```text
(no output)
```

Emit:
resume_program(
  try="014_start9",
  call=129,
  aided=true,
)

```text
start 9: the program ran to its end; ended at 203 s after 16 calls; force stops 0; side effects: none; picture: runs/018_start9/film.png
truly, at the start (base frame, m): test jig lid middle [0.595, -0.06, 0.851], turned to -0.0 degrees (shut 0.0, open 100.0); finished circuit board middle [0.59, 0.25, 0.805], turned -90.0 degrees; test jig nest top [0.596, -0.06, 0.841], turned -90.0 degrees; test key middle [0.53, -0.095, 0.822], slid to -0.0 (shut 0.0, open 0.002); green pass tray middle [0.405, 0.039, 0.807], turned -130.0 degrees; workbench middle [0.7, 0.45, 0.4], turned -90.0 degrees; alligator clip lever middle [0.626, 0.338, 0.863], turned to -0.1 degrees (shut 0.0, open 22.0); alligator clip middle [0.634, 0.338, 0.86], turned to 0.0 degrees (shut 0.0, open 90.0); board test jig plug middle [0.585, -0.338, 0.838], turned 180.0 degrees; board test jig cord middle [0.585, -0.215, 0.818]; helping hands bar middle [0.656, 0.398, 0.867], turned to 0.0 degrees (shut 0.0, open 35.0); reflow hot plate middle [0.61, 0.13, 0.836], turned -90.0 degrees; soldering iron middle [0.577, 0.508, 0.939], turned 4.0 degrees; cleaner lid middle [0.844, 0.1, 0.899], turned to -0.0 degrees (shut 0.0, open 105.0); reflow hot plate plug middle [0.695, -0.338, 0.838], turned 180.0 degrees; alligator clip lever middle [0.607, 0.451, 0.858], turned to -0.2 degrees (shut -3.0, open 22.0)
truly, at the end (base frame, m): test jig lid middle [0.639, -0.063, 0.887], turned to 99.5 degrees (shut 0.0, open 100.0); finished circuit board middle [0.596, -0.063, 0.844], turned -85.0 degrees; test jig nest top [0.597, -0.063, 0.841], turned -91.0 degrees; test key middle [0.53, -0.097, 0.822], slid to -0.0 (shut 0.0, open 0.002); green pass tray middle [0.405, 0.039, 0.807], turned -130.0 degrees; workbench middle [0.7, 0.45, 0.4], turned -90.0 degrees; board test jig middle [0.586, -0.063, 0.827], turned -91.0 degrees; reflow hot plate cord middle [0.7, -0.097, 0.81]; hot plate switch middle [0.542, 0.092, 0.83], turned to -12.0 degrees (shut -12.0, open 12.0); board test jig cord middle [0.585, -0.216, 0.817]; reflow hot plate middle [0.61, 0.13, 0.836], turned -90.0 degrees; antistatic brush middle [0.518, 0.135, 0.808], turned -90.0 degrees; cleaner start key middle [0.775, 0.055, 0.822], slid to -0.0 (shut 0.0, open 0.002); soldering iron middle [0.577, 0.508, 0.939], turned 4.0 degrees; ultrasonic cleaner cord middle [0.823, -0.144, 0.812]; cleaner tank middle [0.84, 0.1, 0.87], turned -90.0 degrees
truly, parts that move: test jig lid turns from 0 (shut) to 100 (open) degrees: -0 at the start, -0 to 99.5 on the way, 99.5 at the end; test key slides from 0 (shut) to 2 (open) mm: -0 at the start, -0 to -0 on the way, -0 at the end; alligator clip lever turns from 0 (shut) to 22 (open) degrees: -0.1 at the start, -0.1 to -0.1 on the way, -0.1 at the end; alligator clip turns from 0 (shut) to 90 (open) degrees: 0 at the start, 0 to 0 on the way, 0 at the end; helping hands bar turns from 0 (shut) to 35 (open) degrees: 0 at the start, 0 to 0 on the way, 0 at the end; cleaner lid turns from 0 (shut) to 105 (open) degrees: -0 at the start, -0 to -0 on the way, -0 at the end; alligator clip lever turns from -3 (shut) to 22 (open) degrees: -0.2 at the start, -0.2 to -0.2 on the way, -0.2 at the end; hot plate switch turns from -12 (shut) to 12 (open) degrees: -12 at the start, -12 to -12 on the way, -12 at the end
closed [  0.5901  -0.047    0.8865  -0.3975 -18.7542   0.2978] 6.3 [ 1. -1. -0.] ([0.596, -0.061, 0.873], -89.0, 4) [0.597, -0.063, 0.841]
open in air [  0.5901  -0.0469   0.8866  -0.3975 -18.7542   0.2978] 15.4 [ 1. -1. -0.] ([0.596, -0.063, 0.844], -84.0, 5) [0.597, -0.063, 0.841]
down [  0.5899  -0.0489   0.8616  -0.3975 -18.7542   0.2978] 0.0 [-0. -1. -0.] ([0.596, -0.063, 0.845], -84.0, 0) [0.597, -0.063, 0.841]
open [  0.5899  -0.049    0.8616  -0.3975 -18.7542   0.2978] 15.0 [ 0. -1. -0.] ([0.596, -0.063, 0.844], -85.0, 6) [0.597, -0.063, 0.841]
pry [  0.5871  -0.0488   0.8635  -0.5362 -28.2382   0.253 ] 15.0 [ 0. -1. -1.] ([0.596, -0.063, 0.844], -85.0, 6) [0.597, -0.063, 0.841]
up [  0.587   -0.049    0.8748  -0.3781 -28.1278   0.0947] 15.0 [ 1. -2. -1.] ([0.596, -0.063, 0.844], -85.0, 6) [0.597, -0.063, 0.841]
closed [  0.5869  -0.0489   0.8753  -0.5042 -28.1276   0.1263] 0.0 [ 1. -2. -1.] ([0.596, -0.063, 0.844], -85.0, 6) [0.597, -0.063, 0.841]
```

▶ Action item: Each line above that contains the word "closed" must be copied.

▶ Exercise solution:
closed [  0.5901  -0.047    0.8865  -0.3975 -18.7542   0.2978] 6.3 [ 1. -1. -0.] ([0.596, -0.061, 0.873], -89.0, 4) [0.597, -0.063, 0.841]
closed [  0.5869  -0.0489   0.8753  -0.5042 -28.1276   0.1263] 0.0 [ 1. -2. -1.] ([0.596, -0.063, 0.844], -85.0, 6) [0.597, -0.063, 0.841]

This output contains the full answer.